Scène typique d’août : les jeunes mésanges quittent le nichoir, sautillent dans l’herbe, et le chat du voisin surgit sous le rosier. En quelques secondes, votre petit monde d’oiseaux du jardin bascule. Beaucoup de jardiniers pensent alors à « appeler la mairie » ou « faire venir la fourrière », persuadés que la loi va trancher en leur faveur. Les chiffres donnent le vertige. Selon la LPO et le MNHN, les chats domestiques français tuent environ 75 millions d’oiseaux par an. Un seul chat en liberté élimine en moyenne entre 5 et 10 oiseaux par an. « Le chat est un facteur de raréfaction sur lequel on peut assez facilement agir. Ce n’est en aucun cas le premier responsable », explique Kim Dallet, chargée de communication à la LPO. La loi, elle, trace une ligne beaucoup plus subtile.
Août, chats et mésanges au jardin : pourquoi les attaques se multiplient
Biologiquement, le mois d’août est une période critique pour les mésanges. La deuxième, parfois la troisième couvée s’envole alors que les jeunes n’ont pas encore des ailes parfaitement fonctionnelles. Comme le rappelle le document d’autorité, ces juvéniles passent obligatoirement 2 à 3 jours au sol pour muscler leurs ailes, tout en étant nourris par les parents. Ils crient, sautent maladroitement, ne connaissent pas encore les prédateurs.

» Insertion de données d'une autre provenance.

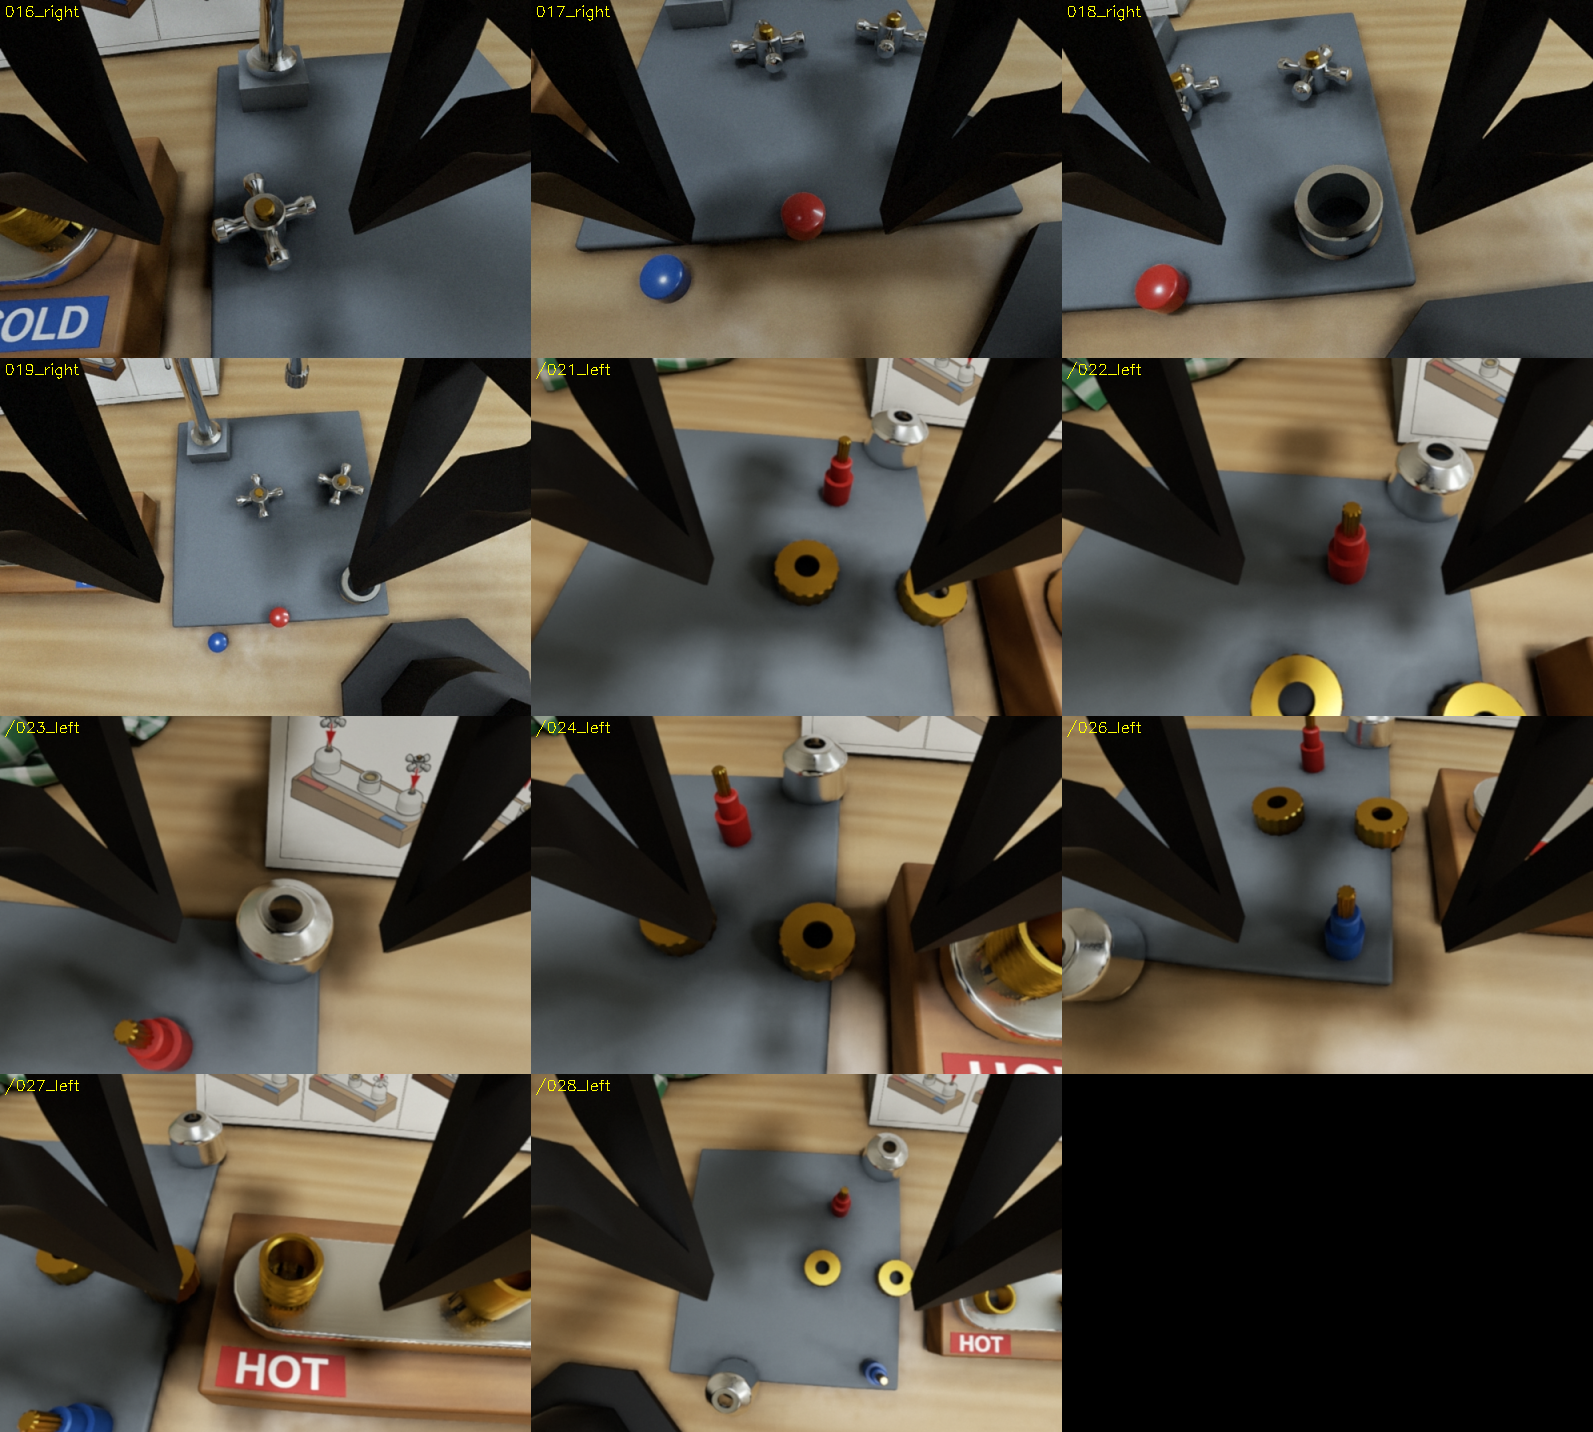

Pour un chat, c’est un déclencheur irrésistible. Le félin chasse à l’affût, silencieux, en profitant de l’effet de surprise autour des mangeoires, nichoirs et abreuvoirs bas. Même bien nourri, il reste un prédateur guidé par l’instinct. Placer de la nourriture ou de l’eau au sol en été revient alors à créer une zone d’appâtage mortelle, exactement là où il aime se poster.
Chat du voisin, mésanges et loi française : ce que prévoient les textes
Le point souvent mal compris concerne la divagation. L’article L211-23 du Code rural et de la pêche maritime considère qu’un chat est en état de divagation s’il est trouvé à plus de 1 000 mètres de son domicile sans surveillance, ou à plus de 200 mètres de toute habitation, et s’il n’a pas de propriétaire identifiable. Dans ce cas, son détenteur risque une contravention de 2e classe, soit 150 euros, et le maire peut faire conduire l’animal en fourrière.
Un chat identifié qui traverse régulièrement votre jardin ne tombe donc généralement pas dans cette définition. Le propriétaire reste néanmoins responsable « du fait des animaux » selon l’article 1243 du Code civil</b. Mais pour des oiseaux sauvages, la jurisprudence admet en général le comportement naturel de prédation, hors cas d’élevage. En revanche, vous n’avez pas le droit de capturer, blesser ou empoisonner le chat : l’article 521-1 du Code pénal punit les actes de cruauté jusqu’à 3 ans de prison et 45 000 euros d’amende.
Que pouvez-vous faire légalement contre le chat du voisin sans risque
Le premier levier reste le dialogue. Expliquer calmement au voisin ce qui se passe, proposer une clochette sur collier de sécurité ou une collerette colorée type Birdsbesafe, voire garder le chat à l’intérieur à l’aube et en soirée, correspond exactement aux recommandations de la LPO. Si la discussion échoue, une lettre recommandée avec accusé de réception rappelant l’article 1243 peut formaliser votre demande. Pour un litige inférieur à 5 000 euros, la saisine d’un conciliateur de justice, gratuite, est souvent obligatoire avant tout procès.
En parallèle, tout ce que vous modifiez dans votre jardin est juridiquement sûr. Installer les abreuvoirs à au moins 1,50 mètre de hauteur sur un pied lisse, suspendre les mangeoires loin des troncs et des murs, choisir des poteaux métalliques impossibles à grimper, ou encore placer les nichoirs hors de portée limite l’accès du chat. Autour des zones de nidification, des haies défensives de Pyracantha ou de Berberis créent des refuges épineux. Retirer graines et eau au sol en été, jouer davantage avec votre propre chat et limiter ses sorties aux périodes les moins actives pour les oiseaux complètent ce dispositif. Votre marge de manœuvre se trouve là : dans l’aménagement malin, plus que dans la sanction.